Assunto Carvão : Alto-forno
Carvão : Reatividade
Resumo Há cerca de 10 anos, a indústria siderúrgica implantou a técnica de injeção de carvão pulverizado (PCI – pulverized coal injection) nos altos-fornos (AFs) e esta se baseia na utilização de carvões importados. Visando diminuir a dependência dos mesmos, o uso do carvão vegetal e/ou nacional é uma alternativa interessante. O uso de carvão vegetal na indústria siderúrgica é uma das tecnologias chaves para contribuir com a minimização das emissões de CO2, desde que ele represente uma fonte renovável de energia.

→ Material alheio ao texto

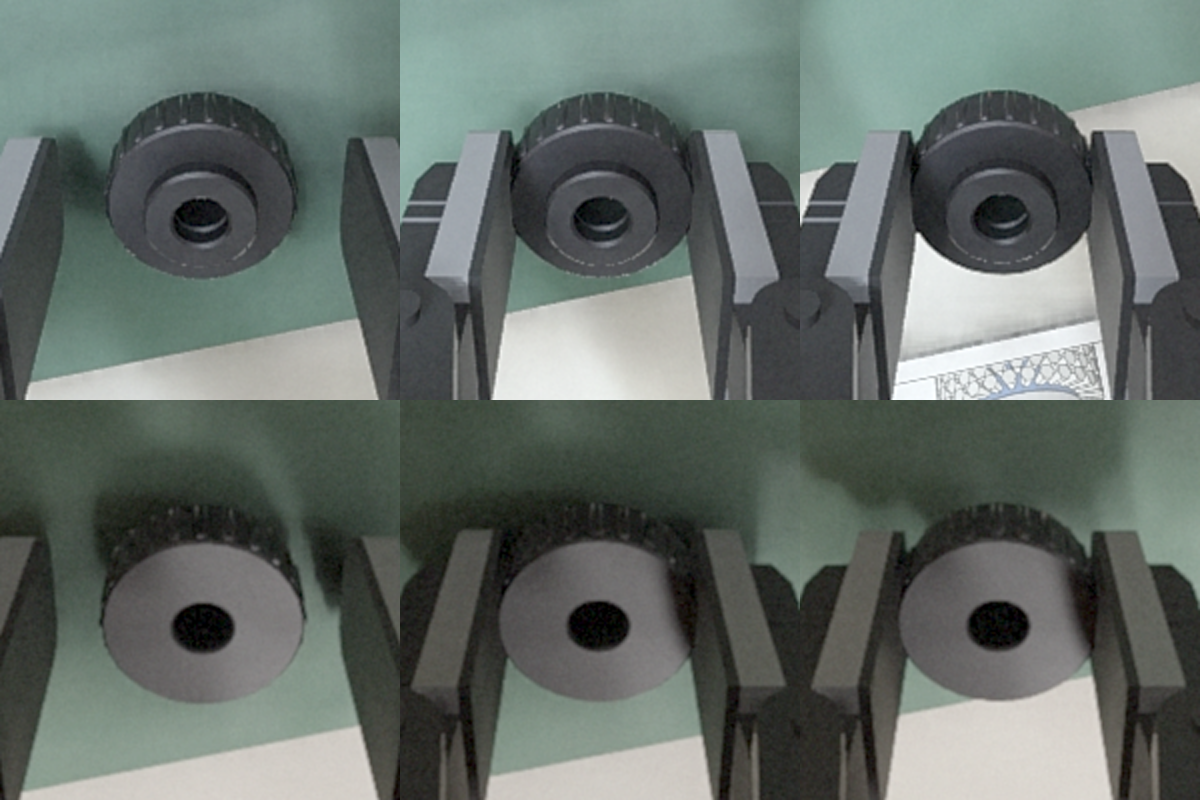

O objetivo principal desse trabalho foi avaliar em escala de laboratório a viabilidade técnica de utilização do carvão vegetal, carvão mineral nacional, importados e misturas nas ventaneiras dos AFs. A reatividade dos carvões e misturas ao CO2 foi avaliada por termobalanca e forno Tammann. A combustibilidade dos carvoes e misturas foi avaliada em um simulador da zona de combustão dos AFs. De acordo com os resultados de caracterização obtidos verificou-se que o carvão vegetal apresenta características que são benéficas ao processo de injeção como baixo teor de cinzas e enxofre. Misturas entre carvão nacional e vegetal são atrativas, devido aos altos teores desses constituintes no carvão nacional. Os resultados obtidos por termobalanca e Tammann apresentaram considerável convergência, confirmando assim os comportamentos observados. Foi verificado que o carvão vegetal apresentou a maior reatividade em CO2, seguido pelo carvão nacional, importados A e B. Para as misturas, foi verificado um comportamento não-aditivo na gaseificação quando da presença do carvão vegetal com os carvões minerais. O efeito da matéria mineral no caso especifico da mistura entre o carvão nacional e vegetal foi analisado. Possivelmente ocorreu a formação de um composto eutético de baixo ponto de fusão e esse amolecido ou fundido dificultou a gaseificação da mistura. Na análise do comportamento dos carvões e misturas em condições que simulam a zona de combustão determinou-se que o carvão vegetal é caracterizado por um maior grau de combustão, seguido pel carvão nacional, importado A e B. Em relação às misturas estudadas, em todas as taxas de injeção testadas, a combustão da mistura do carvão nacional com o vegetal (BC-CC) foi maior em relação à mistura do carvão nacional com o importado B (BC-ICB).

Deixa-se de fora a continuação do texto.